Disse a Valentina que conheci nos anos 1970 em Nazaré Paulista Benedito Lopes (1904 – ?), um dos últimos santeiros vocacionados a fazer imagens para o culto. Hoje temos figureiros e até santeiros, mas a “produção” das imagens volta-se preferencialmente ao artesanato turístico, com destino decorativo. O catolicismo teve concorrência, naqueles rincões, de várias seitas evangélicas, que negam a imaginária sacro-religiosa. Duro golpe para a atividade do santeiro autêntico. De Benedito Lopes adquiri um presépio basicamente trabalhado na madeira. As figuras são desproporcionais, mas há interesse nessa singular feitura, mormente nas imagens de São José e de Maria. Quanto ao Menino Jesus, emprega vários materiais, o que demonstra criatividade e sentido prático: palha (verde), serragem (forro do berço e cabelos dourados do Menino Deus), palito de sorvete (berço).
Ficamos ainda a conversar sobre o tema durante um bom tempo. Mostrei-lhe outras ilustrações e imagens. Por fim, Valentina me coloca questão perspicaz: “Qual arte você prefere, a erudita ou a popular?”. Respondi-lhe que aprecio as duas manifestações da imaginária sacro-religiosa. Contudo, tenho uma tendência a admirar a criatividade e a invenção, assim também os recursos empregados pelo santeiro. Nisso Pituba excedeu. Todo o material possível que porventura tivesse utilidade, essa é a palavra, Pituba pensou e aplicou em sua gigantesca produção. Só para citar: madeira dura ou macia, a depender da destinação; barro, prego (para ligar a peanha ao restante da imagem), couro, tampinha de garrafa (a fabricação era bem recente), caixas vindas do Exterior (geralmente de pinho de riga) contendo bacalhau, óleo ou vinho para a confecção de oratórios, olhos de boneca para um São Sebastião de boa dimensão, pano, jornal… Para concluir observei que os materiais utilizados são apenas materiais. O talento, a vontade, a disciplina e a concentração do artista, movidos pelo fervor criativo, serão eles a dar vida à obra de arte. O piano pode ser tão somente uma peça decorativa. As mãos do intérprete saberão extrair as sonoridades que tendem ao encantamento. Em ambos os casos, o Belo tem de fluir, disse à minha querida neta.

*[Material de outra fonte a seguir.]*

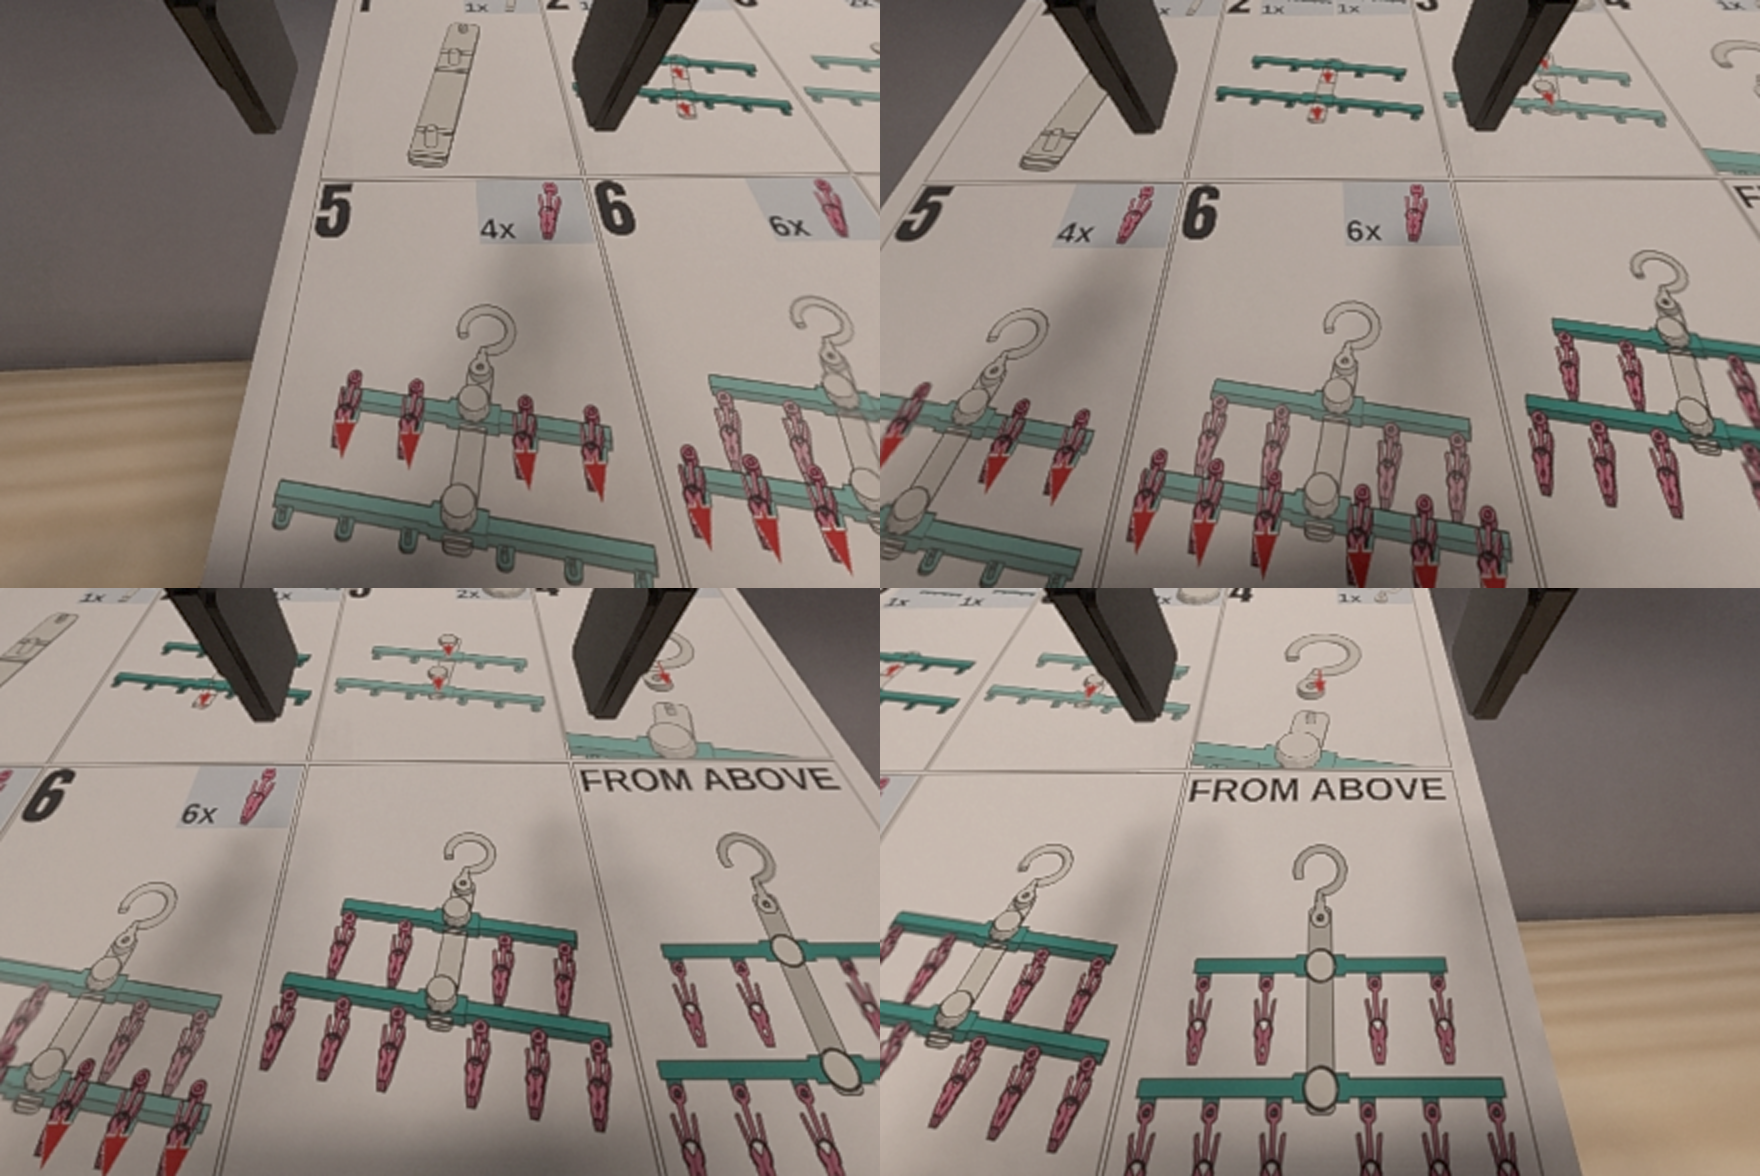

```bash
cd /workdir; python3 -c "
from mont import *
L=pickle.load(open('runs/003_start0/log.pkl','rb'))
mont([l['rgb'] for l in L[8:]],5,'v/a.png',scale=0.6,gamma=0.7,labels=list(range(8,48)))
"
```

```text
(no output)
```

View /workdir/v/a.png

Valentina gostou das explicações. Um beijinho carinhoso foi o delicado presente que recebi após nosso convívio.
A conversation with Valentina, my 14 year-old granddaughter, was the starting point of this post. It addresses the religious images(small sculptures of Catholic saints and angels) produced in São Paulo State by the turn of the 19th century. Using wood and fired clay, popular artists made their own readings of classical canons, what resulted in an output of great stylistic simplicity, but rich in originality and inventiveness.